I concur entirely with the majority opinion, but I write separately to clarify my understanding of it.
*1275 It is critical to this opinion that the plaintiffs made every reasonable effort to obtain an overall adjudication of punitive damages and that defendant successfully resisted those efforts. We should not be understood as deciding that multiple plaintiffs are necessarily entitled to successive, individual adjudications of punitive damages in situations where they do not attempt to avail themselves of some form of combined litigation or where the defendant does not resist it. As I understand it, no opinion is expressed in that regard.
NOTES
[*] Denecke, C.J., did not participate in this decision.
[1] 76 cases were originally filed. One of these has been tried to judgment and affirmed on appeal. Joachim v. Crater Lake Lodge, 48 Or.

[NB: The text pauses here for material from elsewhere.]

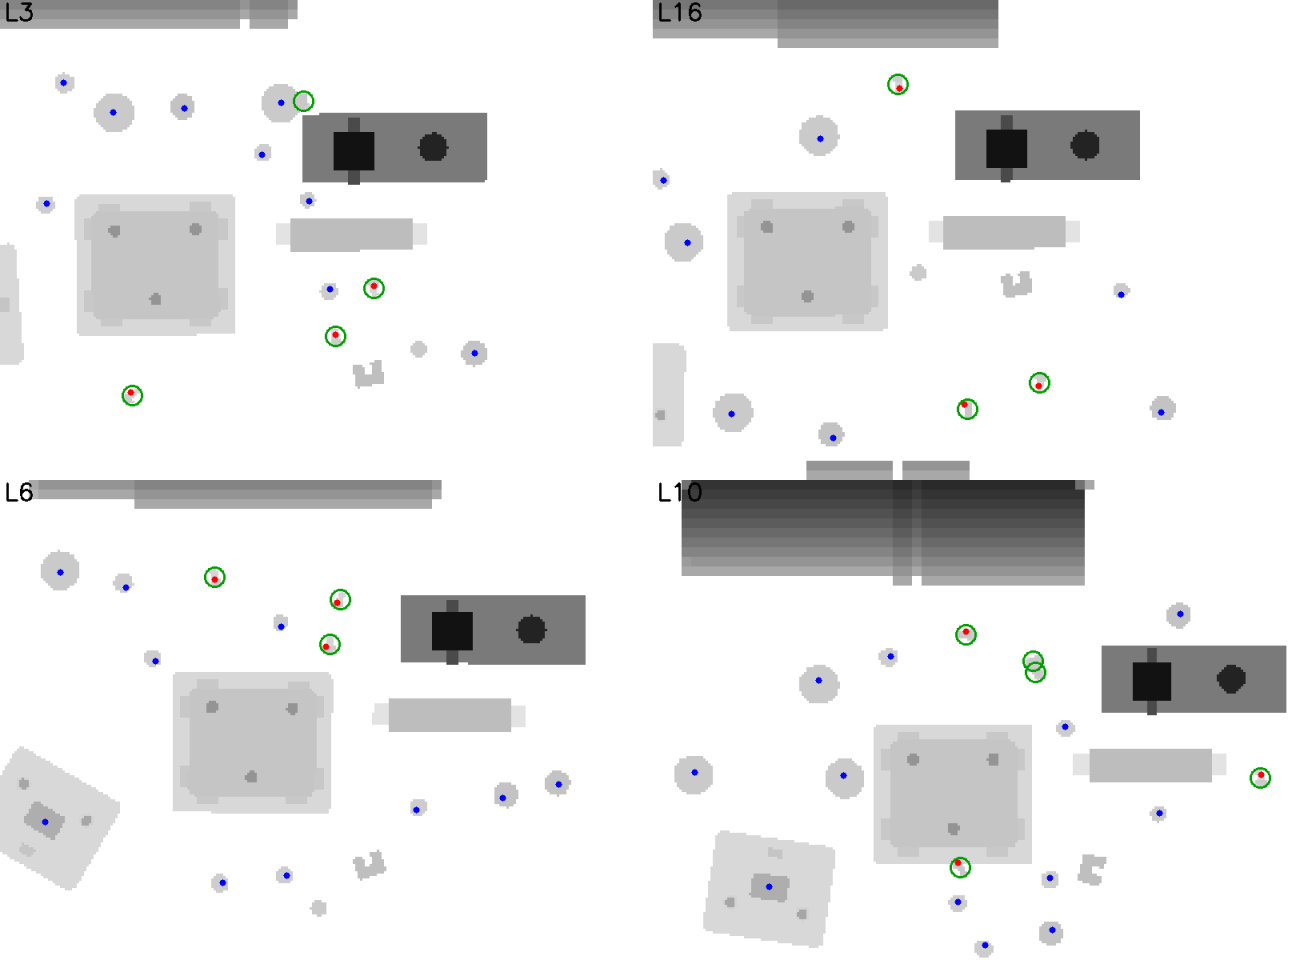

App. 379, 617 P.2d 632 (1980). 75 cases remain awaiting trial.
[2] The agreement between the 76 original plaintiffs reads, in relevant part,
"I agree that those expenses which benefit the entire group and punitive damage recovery, if any, in the claims that you are handling for me and others against Crater Lake Lodge and its owners may be prorated by you approximately in accordance with the value of each claim notwithstanding whether such costs or punitive damages are incurred or recovered pursuant to any particular case."
[3] The case was decided on the finding of the court that the evidence presented at trial was insufficient to meet the standard of proof for punitive damages under New York law. Roginsky v. Richardson-Merrell, Inc., 378 F.2d 832 (2d Cir.1961).
[4] As originally proposed, SB 422 would have provided for total elimination of punitive damages in civil actions. This provision was deleted and the present ORS 30.925(3)(g) inserted before enactment into law.
[5] We need not now decide what restrictions the legislature may place on the recovery of punitive damages by plaintiffs in multiple litigation situations.